Shoji and the victim, Salomon Morales, 25, were hanging out and drinking in the kitchen of a third childhood friend's garden apartment in the 2000 block of West Warner Avenue in the North Center neighborhood about 4 a.m. Tuesday, prosecutors said.

Shoji and Morales, who had known each other since elementary school, began arguing and fighting over the pot plant Shoji was growing in his mother's back yard, court documents show.

The third friend yelled at the two to get out of her apartment so she wouldn't be evicted, and was able to separate the fighting friends, prosecutors said.

Morales went outside into an alley with his beer while Shoji grabbed a knife from inside and followed him. Shoji then repeatedly stabbed his childhood friend in the left side of the chest, side and stomach, officials said.

When the third friend saw blood on the knife, Shoji immediately confessed to her that he stabbed Morales, prosecutors said.

Morales made it the one block back to his parents' home in the 4200 block of North Damen Avenue, leaving a blood trail the whole way. He knocked on the door and collapsed on the front porch, where his parents found him. He was taken to Advocate Illinois Masonic Medical Center, where he died at 6:41 a.m., officials said.

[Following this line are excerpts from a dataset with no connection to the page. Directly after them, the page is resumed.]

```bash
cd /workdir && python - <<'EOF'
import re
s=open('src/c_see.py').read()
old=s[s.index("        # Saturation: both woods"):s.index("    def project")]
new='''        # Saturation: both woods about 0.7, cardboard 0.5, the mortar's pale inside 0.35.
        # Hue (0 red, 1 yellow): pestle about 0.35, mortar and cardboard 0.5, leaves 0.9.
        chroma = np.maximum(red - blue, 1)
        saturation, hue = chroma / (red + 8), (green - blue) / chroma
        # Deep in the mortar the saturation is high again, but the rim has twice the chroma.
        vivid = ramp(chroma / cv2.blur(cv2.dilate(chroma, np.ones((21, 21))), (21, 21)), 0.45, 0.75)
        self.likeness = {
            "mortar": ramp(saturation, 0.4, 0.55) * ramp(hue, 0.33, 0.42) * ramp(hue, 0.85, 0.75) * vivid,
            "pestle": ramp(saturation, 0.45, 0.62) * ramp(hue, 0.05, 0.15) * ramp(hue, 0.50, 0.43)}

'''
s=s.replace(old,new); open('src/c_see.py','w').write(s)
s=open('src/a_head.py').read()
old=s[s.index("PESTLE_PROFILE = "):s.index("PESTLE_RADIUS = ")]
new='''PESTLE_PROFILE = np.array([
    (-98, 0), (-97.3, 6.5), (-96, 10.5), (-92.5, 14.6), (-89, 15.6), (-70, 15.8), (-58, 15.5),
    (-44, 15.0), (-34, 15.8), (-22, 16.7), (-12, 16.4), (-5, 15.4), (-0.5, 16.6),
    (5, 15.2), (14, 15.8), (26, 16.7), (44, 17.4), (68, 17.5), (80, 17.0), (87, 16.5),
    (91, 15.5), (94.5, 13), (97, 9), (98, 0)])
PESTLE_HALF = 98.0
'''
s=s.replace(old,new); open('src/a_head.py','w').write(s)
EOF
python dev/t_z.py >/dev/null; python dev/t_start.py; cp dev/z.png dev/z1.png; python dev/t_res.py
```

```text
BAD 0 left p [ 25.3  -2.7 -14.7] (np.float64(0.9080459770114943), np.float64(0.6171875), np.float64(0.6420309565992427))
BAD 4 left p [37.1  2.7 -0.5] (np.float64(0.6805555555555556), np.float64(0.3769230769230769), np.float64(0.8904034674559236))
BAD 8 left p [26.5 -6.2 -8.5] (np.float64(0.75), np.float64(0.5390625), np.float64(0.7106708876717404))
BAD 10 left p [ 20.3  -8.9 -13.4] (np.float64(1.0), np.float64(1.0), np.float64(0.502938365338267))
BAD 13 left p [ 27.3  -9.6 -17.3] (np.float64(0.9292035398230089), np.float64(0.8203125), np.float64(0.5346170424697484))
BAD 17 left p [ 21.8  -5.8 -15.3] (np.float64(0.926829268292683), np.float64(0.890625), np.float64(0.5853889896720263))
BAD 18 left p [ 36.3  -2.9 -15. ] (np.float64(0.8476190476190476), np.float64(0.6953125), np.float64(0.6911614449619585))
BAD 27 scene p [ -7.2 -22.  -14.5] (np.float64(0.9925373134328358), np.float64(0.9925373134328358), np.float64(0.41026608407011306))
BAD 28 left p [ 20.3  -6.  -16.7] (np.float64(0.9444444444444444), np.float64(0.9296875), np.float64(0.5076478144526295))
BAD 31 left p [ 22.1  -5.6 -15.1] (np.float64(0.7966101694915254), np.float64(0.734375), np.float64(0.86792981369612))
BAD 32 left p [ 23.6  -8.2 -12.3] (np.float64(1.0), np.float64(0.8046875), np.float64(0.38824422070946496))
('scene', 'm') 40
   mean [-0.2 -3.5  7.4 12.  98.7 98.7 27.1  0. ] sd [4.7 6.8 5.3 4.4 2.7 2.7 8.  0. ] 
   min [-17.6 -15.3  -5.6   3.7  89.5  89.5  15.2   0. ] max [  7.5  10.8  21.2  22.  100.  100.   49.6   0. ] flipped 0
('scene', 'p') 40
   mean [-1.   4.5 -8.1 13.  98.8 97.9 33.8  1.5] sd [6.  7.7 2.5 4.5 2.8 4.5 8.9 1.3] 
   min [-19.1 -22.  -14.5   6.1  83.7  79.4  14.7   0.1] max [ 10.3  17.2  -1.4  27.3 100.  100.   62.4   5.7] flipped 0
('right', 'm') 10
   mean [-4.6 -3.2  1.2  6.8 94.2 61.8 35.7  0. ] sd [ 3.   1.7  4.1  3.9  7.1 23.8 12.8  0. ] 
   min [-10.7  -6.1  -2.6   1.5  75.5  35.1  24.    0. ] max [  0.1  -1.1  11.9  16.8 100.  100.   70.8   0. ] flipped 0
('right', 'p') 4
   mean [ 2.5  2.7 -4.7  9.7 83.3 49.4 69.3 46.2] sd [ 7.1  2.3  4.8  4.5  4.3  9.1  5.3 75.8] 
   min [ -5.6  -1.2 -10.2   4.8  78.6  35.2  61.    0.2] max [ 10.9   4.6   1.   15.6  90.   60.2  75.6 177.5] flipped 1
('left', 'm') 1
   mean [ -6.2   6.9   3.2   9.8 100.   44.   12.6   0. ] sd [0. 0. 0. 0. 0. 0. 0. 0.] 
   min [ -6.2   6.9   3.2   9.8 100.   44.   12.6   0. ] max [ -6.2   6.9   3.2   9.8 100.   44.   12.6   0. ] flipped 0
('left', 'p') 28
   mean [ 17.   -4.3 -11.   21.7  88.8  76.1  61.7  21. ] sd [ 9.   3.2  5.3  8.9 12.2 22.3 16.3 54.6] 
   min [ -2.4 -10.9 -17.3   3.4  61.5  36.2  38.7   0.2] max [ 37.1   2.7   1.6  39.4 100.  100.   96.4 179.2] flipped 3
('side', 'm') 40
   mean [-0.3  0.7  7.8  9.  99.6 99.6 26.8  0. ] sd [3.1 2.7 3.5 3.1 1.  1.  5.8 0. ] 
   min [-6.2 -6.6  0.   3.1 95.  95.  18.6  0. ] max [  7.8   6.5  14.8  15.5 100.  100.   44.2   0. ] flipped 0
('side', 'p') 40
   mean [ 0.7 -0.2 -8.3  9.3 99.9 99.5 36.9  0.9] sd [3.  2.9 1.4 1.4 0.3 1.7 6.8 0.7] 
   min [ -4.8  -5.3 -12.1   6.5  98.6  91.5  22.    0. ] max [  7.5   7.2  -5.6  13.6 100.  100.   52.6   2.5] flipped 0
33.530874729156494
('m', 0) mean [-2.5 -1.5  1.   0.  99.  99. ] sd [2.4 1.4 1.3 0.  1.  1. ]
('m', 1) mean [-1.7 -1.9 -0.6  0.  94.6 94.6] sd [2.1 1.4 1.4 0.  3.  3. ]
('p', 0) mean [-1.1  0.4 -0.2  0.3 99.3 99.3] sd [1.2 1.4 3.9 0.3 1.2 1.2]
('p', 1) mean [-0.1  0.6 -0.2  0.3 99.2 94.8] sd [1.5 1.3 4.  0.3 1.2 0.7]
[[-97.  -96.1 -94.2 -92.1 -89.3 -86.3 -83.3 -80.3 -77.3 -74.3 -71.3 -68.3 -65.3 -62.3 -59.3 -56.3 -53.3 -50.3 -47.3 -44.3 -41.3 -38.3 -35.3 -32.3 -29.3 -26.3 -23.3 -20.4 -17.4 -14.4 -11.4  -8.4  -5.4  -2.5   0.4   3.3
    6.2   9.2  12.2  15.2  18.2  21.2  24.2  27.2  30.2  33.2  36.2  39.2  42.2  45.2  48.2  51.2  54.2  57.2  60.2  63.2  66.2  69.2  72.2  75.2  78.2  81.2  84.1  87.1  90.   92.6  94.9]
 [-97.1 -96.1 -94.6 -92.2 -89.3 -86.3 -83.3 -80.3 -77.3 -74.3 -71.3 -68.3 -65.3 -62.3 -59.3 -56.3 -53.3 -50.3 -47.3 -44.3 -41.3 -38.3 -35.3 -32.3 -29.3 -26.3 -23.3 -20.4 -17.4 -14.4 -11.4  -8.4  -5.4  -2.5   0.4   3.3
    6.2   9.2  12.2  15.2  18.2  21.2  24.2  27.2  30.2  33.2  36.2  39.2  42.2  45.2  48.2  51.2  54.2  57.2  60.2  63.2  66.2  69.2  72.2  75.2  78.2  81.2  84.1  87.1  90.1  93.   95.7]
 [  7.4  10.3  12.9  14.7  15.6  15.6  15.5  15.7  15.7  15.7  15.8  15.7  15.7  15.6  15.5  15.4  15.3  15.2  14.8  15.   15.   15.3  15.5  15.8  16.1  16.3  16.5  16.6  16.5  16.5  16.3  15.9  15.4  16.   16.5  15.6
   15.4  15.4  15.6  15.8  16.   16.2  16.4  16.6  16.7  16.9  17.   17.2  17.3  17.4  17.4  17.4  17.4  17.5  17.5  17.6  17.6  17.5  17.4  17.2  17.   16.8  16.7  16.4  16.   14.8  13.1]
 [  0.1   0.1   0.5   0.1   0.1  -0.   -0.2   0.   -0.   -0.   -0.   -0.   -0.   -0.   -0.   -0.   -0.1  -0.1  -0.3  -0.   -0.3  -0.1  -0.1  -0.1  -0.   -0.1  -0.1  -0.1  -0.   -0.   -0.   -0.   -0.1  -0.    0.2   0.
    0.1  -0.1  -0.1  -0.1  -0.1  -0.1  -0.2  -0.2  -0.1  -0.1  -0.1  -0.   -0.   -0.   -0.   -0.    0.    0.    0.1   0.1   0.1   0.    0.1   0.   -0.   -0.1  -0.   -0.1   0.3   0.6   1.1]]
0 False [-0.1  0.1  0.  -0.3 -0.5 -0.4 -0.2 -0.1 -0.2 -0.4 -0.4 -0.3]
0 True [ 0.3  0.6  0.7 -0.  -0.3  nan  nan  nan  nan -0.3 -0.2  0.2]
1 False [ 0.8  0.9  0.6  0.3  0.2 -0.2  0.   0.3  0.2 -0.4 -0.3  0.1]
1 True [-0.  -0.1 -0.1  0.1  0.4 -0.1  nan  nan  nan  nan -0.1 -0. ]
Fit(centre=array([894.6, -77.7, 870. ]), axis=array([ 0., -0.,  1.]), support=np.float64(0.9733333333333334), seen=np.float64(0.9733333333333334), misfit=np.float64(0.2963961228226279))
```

While Morales crawled home, Shoji ran to the pot plant he had feared his friend would "snitch" about. He uprooted the 4- to 5-foot-tall shrub, leaving the bloody knife behind in his mother's back yard.

He then ran back to the third friend's house, the scene of the crime, and hid in a closet with the pot plant, prosecutors said. That's where police found him, and he admitted to them that he stabbed Morales after an argument. Police recovered the knife.

Shoji was charged with first-degree murder and misdemeanor growing of marijuana, officials said.

He was ordered held without bail Thursday.